The Dark Side
 

Wall Street has had it's dark side in it's history

"As far back as 1628, slaves constituted a portion of the population of New Amsterdam; and to such an extent had the traffic in them reached that, in 1709, a slave-market was erected at the foot of Wall Street, where all negroes who were to be hired or sold, stood in readiness for bidders.
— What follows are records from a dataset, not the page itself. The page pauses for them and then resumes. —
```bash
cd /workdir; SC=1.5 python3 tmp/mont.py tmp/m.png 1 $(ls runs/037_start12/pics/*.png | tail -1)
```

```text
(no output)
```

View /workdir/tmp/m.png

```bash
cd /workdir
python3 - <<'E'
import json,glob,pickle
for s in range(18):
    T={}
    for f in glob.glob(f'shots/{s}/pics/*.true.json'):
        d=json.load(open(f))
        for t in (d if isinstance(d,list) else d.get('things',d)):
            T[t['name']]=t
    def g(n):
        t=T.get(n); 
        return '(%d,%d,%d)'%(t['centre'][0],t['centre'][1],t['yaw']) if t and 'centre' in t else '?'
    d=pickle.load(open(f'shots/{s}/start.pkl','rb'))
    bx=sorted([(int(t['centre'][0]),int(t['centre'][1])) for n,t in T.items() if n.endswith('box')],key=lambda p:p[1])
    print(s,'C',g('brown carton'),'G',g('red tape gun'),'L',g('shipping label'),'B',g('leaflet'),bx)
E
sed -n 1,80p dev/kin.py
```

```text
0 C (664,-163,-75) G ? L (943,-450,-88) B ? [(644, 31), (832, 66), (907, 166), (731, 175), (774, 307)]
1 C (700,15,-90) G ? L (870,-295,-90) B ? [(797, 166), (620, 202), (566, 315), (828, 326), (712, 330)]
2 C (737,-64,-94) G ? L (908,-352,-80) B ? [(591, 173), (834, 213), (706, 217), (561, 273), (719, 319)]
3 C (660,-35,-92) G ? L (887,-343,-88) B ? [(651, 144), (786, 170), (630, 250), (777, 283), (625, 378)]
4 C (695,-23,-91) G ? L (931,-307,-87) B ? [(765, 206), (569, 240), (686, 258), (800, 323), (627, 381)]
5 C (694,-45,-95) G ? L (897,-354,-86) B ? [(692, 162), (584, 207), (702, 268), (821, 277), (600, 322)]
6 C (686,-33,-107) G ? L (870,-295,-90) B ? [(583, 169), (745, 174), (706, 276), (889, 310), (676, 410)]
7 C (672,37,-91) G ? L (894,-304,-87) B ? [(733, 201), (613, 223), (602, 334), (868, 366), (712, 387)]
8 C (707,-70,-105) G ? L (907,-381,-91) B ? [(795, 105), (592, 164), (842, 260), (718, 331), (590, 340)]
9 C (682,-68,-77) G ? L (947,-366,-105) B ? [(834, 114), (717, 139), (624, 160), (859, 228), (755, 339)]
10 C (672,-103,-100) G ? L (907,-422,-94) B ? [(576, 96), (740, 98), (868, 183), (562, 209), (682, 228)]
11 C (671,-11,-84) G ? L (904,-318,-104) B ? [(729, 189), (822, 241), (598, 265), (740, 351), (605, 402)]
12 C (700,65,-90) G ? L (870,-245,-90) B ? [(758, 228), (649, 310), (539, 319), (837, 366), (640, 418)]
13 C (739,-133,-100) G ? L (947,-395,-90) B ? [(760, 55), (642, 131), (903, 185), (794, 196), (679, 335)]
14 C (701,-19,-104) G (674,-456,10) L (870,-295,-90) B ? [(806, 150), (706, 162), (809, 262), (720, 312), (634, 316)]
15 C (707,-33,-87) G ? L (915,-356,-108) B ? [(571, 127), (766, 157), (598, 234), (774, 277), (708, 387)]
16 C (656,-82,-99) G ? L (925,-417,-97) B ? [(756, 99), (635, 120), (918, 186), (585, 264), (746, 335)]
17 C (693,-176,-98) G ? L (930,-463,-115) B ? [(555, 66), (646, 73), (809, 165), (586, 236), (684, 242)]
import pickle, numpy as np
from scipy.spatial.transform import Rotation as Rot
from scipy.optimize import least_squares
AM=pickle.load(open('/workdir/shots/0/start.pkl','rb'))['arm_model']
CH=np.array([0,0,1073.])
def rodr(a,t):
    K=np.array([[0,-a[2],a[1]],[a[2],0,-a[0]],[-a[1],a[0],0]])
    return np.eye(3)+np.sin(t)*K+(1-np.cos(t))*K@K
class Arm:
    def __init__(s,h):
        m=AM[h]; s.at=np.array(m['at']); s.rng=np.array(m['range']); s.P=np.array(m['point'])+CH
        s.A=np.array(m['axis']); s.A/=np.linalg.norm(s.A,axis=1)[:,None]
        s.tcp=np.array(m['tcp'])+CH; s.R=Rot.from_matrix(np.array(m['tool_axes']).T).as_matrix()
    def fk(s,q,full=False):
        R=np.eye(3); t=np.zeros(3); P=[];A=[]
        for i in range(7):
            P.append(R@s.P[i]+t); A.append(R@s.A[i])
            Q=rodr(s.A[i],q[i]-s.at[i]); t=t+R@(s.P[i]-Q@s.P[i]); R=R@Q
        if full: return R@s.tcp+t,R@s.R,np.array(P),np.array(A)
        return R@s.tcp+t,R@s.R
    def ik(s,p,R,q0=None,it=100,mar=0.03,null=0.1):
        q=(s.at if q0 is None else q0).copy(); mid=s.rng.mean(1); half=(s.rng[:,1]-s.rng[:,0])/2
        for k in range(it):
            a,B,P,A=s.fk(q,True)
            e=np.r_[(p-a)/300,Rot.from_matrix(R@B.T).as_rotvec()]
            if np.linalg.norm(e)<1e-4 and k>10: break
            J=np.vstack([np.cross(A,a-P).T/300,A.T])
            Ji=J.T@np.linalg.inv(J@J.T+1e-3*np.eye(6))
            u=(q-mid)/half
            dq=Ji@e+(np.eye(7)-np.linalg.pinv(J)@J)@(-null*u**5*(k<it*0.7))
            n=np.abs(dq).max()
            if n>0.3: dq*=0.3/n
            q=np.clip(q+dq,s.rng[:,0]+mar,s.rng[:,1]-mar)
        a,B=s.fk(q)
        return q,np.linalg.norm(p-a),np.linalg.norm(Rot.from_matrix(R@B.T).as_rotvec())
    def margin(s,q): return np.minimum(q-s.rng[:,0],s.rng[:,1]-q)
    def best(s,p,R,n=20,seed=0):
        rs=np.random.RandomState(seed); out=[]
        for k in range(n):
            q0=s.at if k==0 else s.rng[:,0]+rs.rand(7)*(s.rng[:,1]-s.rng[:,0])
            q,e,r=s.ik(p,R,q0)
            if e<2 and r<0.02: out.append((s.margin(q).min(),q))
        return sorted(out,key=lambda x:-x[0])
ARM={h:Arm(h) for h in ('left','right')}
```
The "Negro Plot" of 1741, however, forms a serious and bloody chapter in the history of New York. At this distance of time it is hard to discover the truth amid the fears and prejudices which attended that public calamity. The city then contained some ten thousand inhabitants, about one-fifth of whom were African slaves, called the "black seed of Cain." Many of the laws for their government were most unjust and oppressive. Whenever three of them were found together they were liable to be punished by forty lashes on the bare back, and the same penalty followed their walking with a club outside of their master's grounds without a permit. Two justices could inflict any punishment, except amputation or death, for any blow or assault by a slave upon a Christian or a Jew. Such was the outrageous law. New York swarmed with negroes, and her leading merchants were engaged in the slave-trade, at that time regarded fair and honorable. New York then resembled a Southern city, with its calaboose on the Park Commons and its slave-market at the foot of Wall Street.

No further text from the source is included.